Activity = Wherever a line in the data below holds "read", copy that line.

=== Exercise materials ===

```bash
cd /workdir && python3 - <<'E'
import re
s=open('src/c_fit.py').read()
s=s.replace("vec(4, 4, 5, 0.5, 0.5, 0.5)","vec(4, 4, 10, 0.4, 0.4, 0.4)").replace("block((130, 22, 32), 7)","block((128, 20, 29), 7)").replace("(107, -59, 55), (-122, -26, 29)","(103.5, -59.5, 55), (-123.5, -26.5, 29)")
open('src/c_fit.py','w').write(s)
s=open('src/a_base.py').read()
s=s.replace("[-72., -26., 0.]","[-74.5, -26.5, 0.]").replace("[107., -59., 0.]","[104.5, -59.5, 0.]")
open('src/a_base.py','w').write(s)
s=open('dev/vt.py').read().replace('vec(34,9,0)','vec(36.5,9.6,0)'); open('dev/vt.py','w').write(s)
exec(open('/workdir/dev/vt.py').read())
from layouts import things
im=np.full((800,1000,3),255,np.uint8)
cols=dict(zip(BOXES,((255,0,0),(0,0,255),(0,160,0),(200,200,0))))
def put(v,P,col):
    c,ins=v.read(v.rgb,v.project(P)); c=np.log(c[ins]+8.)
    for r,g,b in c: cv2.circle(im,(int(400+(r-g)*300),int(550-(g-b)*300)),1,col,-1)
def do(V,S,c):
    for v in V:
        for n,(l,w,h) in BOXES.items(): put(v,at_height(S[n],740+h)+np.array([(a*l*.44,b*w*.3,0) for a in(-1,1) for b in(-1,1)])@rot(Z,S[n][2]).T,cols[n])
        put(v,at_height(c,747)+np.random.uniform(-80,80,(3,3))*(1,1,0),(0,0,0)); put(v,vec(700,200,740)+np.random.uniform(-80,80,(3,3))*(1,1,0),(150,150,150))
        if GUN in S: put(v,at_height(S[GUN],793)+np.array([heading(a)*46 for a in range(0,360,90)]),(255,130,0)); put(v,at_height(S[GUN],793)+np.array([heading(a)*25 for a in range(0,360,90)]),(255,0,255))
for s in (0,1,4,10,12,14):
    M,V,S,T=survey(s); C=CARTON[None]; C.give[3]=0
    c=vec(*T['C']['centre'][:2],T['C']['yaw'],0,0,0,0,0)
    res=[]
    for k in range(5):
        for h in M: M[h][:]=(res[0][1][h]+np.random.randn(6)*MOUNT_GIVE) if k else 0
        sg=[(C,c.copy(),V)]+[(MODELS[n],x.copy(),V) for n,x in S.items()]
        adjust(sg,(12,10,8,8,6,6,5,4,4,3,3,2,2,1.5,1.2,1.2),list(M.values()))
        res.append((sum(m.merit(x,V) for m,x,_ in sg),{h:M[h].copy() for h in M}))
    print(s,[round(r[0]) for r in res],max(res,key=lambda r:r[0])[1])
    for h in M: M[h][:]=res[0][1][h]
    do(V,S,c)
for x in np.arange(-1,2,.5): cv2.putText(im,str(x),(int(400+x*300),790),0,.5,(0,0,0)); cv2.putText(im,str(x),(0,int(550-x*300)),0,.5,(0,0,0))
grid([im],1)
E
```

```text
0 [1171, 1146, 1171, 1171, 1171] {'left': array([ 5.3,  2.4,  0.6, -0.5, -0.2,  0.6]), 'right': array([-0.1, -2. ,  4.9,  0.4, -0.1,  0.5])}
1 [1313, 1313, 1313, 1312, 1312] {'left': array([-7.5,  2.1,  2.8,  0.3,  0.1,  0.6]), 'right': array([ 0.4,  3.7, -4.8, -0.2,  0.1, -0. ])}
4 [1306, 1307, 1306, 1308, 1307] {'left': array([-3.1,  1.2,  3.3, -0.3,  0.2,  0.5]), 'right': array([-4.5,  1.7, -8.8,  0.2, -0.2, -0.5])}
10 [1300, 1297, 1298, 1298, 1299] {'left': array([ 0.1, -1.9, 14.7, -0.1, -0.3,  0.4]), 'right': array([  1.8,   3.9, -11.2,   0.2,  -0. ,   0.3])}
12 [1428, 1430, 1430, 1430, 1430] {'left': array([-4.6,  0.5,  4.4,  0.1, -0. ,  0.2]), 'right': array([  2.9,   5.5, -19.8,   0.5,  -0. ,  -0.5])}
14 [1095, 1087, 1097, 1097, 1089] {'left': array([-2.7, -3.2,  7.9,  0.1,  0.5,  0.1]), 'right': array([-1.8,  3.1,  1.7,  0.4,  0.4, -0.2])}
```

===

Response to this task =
s=open('src/c_fit.py').read()
s=open('src/a_base.py').read()
s=open('dev/vt.py').read().replace('vec(34,9,0)','vec(36.5,9.6,0)'); open('dev/vt.py','w').write(s)
exec(open('/workdir/dev/vt.py').read())
    c,ins=v.read(v.rgb,v.project(P)); c=np.log(c[ins]+8.)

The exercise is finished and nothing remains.